Posted in Historical articles, History, Sport, Sporting Heroes on Thursday, 17 May 2012

This edited article about swimming originally appeared in Look and Learn issue number 705 published on 19 July 1975.

Captain Webb, picture, image, illustration

Matthew Webb was the first man to swim the English Channel by John Keay

Just 100 years ago next month a lugger and two rowing boats took a little under 22 hours to make the crossing of the English Channel from Dover to Calais.

That may sound a long time to take to cover a distance on the map of some 21 miles but, in fact, their zig-zag crossing was dictated by the movements of a former merchant seaman battling against the waves and tide to become the first to swim that famous stretch of water that separates England and the Continent.

Captain Matthew Webb, a native of Shropshire, had set his heart on making the historic crossing. Early in August, 1875, he had to give up after being in the water for seven hours but had drifted hopelessly off course.

Less than a fortnight later he tried again and succeeded in swimming almost 40 miles through three changes of tides to win a place in swimming history.
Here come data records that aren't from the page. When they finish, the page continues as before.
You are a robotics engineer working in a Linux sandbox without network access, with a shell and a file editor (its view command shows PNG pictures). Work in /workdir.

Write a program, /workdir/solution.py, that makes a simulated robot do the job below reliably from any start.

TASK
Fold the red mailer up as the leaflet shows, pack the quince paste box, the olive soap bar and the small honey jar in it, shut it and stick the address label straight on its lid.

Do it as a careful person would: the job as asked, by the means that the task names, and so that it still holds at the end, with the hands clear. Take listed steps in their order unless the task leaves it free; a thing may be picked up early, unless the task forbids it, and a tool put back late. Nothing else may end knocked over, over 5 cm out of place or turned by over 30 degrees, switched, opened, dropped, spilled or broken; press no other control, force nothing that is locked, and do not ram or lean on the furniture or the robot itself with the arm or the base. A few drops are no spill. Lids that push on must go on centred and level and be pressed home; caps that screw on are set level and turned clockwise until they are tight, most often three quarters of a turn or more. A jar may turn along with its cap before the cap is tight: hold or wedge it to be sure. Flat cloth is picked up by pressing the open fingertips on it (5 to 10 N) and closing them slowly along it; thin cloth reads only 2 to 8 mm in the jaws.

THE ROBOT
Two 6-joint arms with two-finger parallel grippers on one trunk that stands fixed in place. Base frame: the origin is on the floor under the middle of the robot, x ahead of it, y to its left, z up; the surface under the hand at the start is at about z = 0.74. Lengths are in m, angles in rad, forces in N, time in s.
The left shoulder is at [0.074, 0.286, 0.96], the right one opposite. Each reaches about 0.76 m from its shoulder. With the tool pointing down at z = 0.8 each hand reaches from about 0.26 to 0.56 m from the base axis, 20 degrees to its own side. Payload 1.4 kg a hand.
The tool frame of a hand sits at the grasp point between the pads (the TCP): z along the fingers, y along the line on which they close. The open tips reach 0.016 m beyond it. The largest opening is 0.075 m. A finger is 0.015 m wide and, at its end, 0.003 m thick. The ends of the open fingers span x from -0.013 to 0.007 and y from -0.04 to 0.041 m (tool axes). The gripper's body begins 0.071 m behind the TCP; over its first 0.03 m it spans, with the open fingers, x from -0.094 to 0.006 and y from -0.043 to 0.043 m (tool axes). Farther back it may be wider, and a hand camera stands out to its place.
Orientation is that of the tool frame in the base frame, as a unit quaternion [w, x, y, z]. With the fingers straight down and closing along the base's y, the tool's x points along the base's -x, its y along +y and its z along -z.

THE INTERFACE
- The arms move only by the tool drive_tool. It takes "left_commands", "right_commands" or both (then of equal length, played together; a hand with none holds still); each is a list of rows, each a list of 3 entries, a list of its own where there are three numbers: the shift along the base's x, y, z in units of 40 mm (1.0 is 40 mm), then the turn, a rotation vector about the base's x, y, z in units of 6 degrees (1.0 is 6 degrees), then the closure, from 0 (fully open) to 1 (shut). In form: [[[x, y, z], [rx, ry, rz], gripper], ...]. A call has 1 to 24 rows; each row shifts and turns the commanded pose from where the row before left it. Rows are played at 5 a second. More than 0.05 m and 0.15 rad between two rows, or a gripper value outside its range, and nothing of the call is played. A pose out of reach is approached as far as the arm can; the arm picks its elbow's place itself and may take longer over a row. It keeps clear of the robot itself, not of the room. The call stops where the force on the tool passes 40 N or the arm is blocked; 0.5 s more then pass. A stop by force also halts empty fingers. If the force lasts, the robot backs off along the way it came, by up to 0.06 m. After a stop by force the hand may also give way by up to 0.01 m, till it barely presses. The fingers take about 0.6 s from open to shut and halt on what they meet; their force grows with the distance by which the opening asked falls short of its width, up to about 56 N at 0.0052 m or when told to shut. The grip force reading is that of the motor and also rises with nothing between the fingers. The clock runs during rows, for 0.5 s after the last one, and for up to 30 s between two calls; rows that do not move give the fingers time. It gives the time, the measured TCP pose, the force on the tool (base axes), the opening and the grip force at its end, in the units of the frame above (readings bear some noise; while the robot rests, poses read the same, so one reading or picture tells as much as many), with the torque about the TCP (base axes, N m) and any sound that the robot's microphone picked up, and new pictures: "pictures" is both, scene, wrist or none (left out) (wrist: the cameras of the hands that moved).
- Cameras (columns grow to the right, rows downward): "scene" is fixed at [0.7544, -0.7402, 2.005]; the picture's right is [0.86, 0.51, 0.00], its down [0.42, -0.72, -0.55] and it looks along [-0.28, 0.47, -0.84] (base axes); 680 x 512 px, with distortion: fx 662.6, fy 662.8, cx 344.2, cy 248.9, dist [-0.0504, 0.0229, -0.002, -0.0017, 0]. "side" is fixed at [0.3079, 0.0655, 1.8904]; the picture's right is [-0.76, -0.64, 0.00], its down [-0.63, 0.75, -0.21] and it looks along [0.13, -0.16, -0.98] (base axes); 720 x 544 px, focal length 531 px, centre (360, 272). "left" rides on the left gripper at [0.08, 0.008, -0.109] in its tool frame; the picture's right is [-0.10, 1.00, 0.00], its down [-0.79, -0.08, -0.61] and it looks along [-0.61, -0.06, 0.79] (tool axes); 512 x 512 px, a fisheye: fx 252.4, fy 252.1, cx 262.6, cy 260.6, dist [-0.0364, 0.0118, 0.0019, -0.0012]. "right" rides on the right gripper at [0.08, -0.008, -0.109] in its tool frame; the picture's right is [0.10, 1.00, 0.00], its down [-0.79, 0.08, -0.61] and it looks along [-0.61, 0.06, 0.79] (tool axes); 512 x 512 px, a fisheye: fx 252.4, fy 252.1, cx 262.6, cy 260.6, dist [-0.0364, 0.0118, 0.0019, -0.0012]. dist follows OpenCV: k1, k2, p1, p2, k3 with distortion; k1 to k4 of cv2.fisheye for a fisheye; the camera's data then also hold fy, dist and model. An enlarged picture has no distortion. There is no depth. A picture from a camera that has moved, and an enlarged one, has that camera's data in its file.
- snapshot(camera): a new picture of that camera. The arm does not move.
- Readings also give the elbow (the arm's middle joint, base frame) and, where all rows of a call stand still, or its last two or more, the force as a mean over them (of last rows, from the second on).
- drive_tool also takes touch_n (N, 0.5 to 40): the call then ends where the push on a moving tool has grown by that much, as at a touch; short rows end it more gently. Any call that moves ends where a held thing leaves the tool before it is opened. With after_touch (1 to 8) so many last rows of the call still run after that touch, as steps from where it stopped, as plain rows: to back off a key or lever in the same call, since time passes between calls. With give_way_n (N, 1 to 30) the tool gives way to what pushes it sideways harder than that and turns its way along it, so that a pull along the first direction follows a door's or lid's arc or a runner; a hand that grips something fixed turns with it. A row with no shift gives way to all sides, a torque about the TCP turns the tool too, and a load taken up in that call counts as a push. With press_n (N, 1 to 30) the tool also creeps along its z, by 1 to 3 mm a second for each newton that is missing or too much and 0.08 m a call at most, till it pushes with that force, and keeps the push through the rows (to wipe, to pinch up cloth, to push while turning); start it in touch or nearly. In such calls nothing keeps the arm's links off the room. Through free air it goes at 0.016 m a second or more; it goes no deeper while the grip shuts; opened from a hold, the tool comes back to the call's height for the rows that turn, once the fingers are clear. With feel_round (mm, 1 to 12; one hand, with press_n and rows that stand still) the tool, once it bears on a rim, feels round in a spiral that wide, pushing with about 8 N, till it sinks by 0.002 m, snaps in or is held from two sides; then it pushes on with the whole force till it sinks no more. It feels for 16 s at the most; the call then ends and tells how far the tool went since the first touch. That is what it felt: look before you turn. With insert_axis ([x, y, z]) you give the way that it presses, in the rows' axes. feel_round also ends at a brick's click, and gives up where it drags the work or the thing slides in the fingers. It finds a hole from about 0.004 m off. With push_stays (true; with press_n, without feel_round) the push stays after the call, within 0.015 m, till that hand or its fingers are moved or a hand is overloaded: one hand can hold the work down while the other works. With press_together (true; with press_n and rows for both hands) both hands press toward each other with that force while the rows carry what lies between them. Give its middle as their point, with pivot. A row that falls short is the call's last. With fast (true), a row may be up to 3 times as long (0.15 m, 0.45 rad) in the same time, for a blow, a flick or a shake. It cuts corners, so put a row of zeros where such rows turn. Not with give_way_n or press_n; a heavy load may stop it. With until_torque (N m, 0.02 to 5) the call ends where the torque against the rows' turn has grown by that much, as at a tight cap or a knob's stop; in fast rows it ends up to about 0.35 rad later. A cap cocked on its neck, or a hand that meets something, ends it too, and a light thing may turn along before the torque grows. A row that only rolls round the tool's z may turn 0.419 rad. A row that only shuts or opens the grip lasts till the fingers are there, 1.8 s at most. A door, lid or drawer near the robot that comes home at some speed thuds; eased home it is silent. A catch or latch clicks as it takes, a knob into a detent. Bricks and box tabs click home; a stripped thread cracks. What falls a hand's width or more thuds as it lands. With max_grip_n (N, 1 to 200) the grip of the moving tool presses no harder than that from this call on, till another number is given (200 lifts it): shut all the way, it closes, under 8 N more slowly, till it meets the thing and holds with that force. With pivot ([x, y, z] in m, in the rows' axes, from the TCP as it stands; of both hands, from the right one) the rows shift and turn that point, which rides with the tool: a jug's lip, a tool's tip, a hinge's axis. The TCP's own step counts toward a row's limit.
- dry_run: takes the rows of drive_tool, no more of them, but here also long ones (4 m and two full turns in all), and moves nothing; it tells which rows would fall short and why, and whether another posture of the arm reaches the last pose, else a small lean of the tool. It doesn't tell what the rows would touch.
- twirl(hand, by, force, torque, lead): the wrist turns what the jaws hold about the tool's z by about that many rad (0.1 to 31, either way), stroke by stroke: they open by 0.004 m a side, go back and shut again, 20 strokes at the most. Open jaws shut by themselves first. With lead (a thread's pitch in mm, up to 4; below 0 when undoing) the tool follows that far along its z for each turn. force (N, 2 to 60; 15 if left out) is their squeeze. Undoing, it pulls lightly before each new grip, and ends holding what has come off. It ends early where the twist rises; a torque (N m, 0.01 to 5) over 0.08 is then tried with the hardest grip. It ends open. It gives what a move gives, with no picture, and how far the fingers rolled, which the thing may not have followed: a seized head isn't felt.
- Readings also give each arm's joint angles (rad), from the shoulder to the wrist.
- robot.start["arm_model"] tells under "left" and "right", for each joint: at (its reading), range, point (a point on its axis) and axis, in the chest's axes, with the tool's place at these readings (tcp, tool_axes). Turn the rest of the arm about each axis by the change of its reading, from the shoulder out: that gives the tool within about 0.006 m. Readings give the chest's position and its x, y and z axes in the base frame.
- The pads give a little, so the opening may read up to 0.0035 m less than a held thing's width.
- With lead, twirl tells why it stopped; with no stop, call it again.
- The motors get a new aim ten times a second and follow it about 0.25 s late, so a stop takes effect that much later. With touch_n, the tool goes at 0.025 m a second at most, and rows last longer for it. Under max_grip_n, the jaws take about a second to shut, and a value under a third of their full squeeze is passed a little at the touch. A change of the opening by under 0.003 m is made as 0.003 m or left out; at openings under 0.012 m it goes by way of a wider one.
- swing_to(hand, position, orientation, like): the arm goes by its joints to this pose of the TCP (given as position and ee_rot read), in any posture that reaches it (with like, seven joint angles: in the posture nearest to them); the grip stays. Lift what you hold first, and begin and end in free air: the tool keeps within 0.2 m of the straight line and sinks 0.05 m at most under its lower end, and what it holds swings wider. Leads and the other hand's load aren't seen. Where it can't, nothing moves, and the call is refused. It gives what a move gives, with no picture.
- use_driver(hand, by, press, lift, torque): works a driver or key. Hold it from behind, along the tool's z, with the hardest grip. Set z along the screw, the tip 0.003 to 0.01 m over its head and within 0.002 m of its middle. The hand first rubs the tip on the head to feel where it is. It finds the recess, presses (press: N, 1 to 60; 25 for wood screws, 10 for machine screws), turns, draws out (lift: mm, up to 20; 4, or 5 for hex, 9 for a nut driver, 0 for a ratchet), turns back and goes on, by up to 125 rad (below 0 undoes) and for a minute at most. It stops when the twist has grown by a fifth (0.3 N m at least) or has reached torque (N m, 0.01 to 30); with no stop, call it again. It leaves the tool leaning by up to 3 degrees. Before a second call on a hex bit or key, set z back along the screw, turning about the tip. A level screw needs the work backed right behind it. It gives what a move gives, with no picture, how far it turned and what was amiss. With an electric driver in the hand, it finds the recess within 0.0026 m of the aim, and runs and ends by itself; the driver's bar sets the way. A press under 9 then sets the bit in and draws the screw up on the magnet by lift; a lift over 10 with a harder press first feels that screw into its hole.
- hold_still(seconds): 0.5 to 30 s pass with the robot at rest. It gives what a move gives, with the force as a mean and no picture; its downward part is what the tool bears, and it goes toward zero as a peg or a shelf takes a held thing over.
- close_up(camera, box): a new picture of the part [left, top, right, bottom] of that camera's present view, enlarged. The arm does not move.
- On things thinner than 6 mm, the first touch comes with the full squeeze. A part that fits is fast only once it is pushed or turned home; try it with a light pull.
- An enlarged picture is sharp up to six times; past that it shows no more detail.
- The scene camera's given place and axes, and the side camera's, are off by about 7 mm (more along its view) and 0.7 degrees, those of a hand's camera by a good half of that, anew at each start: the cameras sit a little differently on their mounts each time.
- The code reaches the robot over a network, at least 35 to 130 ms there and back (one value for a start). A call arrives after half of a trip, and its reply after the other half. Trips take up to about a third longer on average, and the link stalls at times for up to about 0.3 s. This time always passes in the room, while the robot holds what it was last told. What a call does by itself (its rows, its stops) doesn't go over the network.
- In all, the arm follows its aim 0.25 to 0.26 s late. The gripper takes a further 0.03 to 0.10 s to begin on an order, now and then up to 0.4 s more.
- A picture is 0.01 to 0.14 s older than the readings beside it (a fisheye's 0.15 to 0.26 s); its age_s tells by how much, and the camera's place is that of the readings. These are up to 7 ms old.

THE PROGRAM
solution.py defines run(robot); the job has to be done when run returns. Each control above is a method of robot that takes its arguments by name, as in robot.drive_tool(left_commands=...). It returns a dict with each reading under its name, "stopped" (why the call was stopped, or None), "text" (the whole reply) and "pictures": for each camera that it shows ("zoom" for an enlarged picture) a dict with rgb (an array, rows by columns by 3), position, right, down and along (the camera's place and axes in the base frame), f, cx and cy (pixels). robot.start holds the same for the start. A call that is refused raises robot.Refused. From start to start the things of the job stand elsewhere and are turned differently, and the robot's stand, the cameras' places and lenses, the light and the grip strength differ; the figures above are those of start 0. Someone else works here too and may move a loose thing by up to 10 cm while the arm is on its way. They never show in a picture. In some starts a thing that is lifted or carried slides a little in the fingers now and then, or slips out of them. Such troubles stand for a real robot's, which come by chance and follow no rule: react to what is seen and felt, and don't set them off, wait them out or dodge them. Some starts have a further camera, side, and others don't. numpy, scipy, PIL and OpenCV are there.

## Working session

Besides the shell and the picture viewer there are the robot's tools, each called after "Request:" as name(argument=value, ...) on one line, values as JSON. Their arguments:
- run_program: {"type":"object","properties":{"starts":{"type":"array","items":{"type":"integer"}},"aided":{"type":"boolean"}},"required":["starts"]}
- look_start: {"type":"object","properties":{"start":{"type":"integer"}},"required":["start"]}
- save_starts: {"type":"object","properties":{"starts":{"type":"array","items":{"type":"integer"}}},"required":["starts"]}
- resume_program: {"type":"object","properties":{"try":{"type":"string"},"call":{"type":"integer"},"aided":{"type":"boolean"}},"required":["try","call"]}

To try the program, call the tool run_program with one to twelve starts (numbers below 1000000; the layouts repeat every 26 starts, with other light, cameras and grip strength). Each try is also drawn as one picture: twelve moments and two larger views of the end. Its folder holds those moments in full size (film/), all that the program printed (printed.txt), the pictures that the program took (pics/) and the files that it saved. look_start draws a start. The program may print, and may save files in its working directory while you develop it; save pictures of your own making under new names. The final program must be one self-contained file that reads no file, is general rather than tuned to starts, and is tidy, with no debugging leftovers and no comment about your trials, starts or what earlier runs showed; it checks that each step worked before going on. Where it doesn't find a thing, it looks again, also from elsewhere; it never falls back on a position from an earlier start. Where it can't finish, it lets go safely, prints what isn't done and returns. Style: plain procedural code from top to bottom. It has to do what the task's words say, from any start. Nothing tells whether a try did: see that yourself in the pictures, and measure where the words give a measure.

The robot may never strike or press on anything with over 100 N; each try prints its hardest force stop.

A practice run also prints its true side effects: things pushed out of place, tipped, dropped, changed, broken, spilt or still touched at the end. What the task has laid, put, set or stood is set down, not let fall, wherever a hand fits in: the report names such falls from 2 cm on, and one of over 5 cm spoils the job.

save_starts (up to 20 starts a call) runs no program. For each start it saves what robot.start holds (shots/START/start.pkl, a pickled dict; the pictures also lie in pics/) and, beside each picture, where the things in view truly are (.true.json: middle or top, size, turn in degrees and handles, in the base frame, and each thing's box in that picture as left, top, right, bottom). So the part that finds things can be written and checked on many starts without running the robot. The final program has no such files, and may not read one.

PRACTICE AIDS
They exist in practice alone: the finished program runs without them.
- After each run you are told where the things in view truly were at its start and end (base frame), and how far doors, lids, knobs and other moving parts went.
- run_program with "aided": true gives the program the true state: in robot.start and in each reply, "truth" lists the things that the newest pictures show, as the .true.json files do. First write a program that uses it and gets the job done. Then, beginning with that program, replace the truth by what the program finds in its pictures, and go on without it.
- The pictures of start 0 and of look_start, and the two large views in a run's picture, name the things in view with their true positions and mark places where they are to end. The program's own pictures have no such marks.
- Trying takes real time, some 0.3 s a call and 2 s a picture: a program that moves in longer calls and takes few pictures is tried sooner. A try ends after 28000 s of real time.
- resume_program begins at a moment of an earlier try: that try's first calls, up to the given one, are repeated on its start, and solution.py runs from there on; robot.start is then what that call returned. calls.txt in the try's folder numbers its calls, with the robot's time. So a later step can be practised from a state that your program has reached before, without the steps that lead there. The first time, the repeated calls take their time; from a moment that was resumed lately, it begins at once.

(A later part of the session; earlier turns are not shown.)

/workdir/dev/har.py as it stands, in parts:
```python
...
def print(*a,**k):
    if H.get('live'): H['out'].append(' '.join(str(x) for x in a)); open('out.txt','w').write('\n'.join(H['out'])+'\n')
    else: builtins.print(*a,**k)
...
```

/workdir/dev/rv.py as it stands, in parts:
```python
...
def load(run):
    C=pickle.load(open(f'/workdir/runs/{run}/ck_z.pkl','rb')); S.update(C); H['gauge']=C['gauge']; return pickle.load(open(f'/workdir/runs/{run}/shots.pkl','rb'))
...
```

Sadly, Webb the hero did not enjoy his glory for very long. Eight years later when attempting to swim the rapids above Niagara Falls the task beat him and he was drowned.

However Webb’s Channel crossing did much to popularise swimming as a sporting pastime. Today we take a running tap and a purified swimming pool for granted but it must be remembered that the first swimming pool was not built in Britain until 1828.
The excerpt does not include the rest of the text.